According to the presumptions of the archaeologists, the first settlements appeared in the area of Perast in the Neolithic; there are also monuments of the Illyrian, Roman, and early Christian periods. The city was founded by the Illyrians, named after one of the local tribes, Pirusti.

The first memories of Perast refer to 1336—at that time there was a small fishing village, which had a shipyard, and there were always several commercial and fishing boats in the harbor. But since the strategically important island of St George, which belonged to Kotor, is in the immediate vicinity, the development of Perast was slow.

The prosperity of the city brought the Venetian period, and it was of particular importance in the border area around 1482, after taking the Turkish part of the coast from Herceg Novi to Risan. When a small village finally became a city, its inhabitants thought about reinforcements. The fortress of the Holy Cross and a dozen defensive towers were built. After the successfully held battles, Perast began to use some of the political and economic privileges, in particular, it had the right to guard the Venetian flag of St. Mark after 1654 by holding a siege by the Turks under the leadership of Mehmed-beg Rizvanagić.

Pyotr Andreyevich Tolstoy traveled from Herceg Novi to Perast in 1698 and he wrote that in the town of Perast existed a Croatian community. He also claimed that there were no Orthodox churches in the city while an Orthodox church existed in a village not far away, and that Serbians of Greek faith who were military people similar to the Don Cossacks lived in the village.

Perast also had free trade with the Republic of Venice and was granted the forgiveness of the Venetian authorities in the ruthless fight against pirates on the Adriatic. Because of this, the city grew and was enriched: only in the 18th century. For centuries, 20 palaces were built in Baroque style, 17 Catholic and two Orthodox churches. Since one of the best maritime schools was housed here, Peter I was sent here from Russia by promising sailors for training with extraordinary captain Marko Martinovic. When Napoleon defeated the Republic of Venice in 1797, Perast was faithful to Venice for several months, but in the end the city had to lower the flag of St. Mark. From that moment began the decline of Perast: along with the whole area of the Bay of Kotor, it was left to the Austrians and Italians, and then the French, and then again under the rule of the Austro-Hungarian Empire until the empire was defeated in the First World War. In 1918, the city became part of the Kingdom of Serbs, Croats and Slovenians, and in 1941 it became part of the Italian province of Cattaro (Kotor).
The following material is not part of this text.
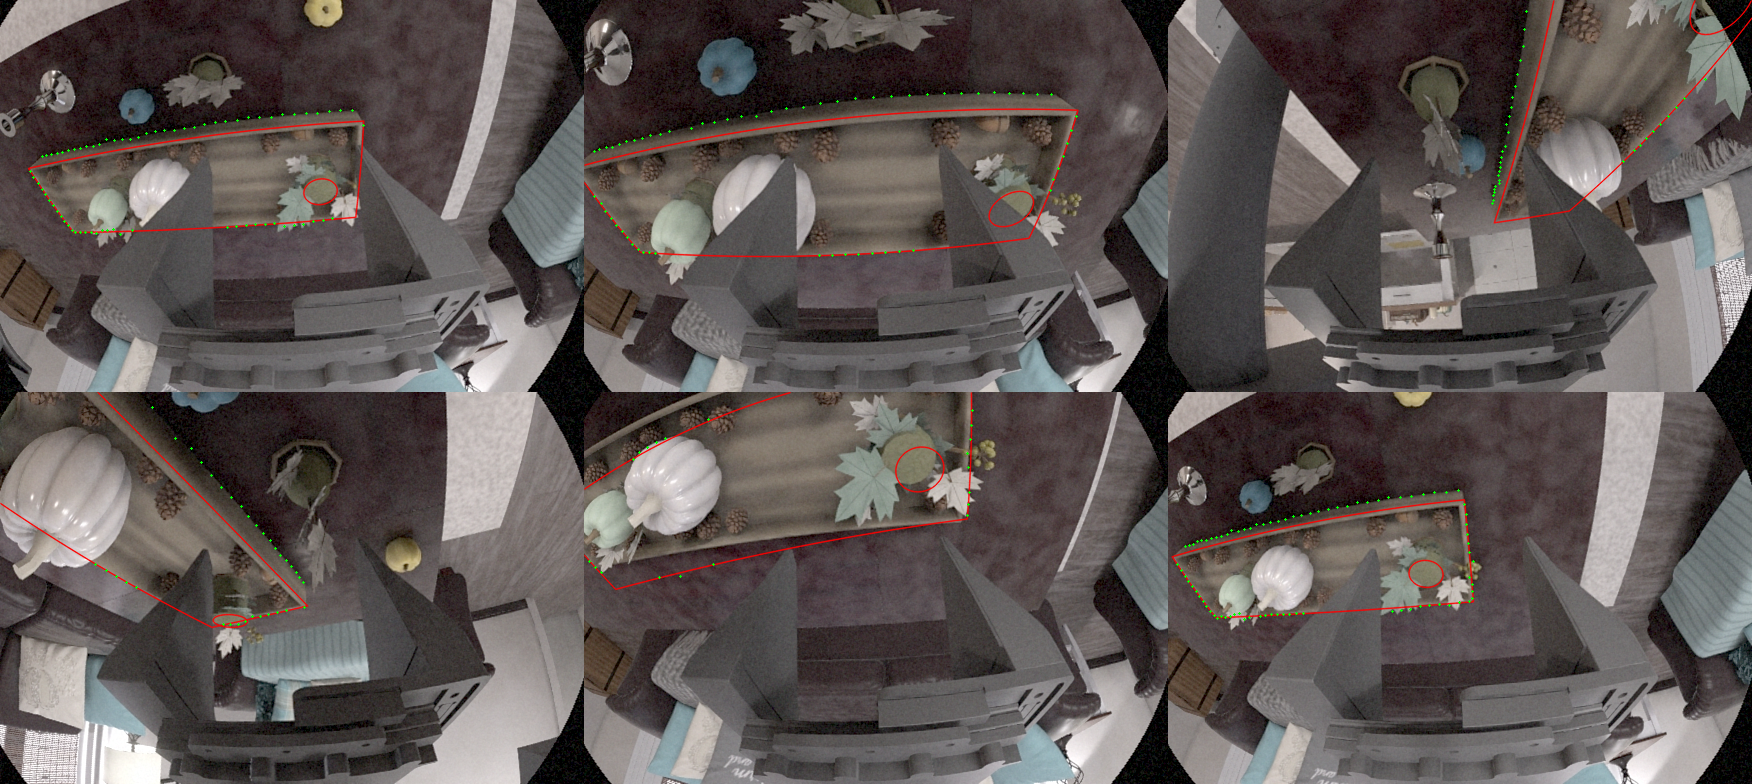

It was only in 1944 that the city gained independence in Yugoslavia and became one of the administrative areas of the Montenegrin Republic. Since 2006, the city has become part of an independent Montenegro.

==Geography==
Perast lies beneath the hill of St Ilija (873 m), on a cape that separates the Bay of Risano from that of Kotor, and overlooks the Verige strait, the narrowest part of the Bay of Kotor. The average yearly temperature in Perast is 18.3°C, and the number of sunny days is 240 (or around 2,500 sunny hours per year).

Near Perast there are two islets: one is called Sveti Đorđe (St George) or Sveti Juraj and the other Gospa od Škrpjela (Our Lady of the Rocks), and each has a picturesque chapel. Gospa od Škrpjela is particularly interesting given that it is the only artificially-built island in the Adriatic, with an area of 3,030 m^{2}, it was built upon a rock (Škrpjel) after two Venetian sailors from Perast found a picture of the Virgin Mary on it in 1452.

==Demographics==

Out of total population of Perast, 115 are male, while 122 are female.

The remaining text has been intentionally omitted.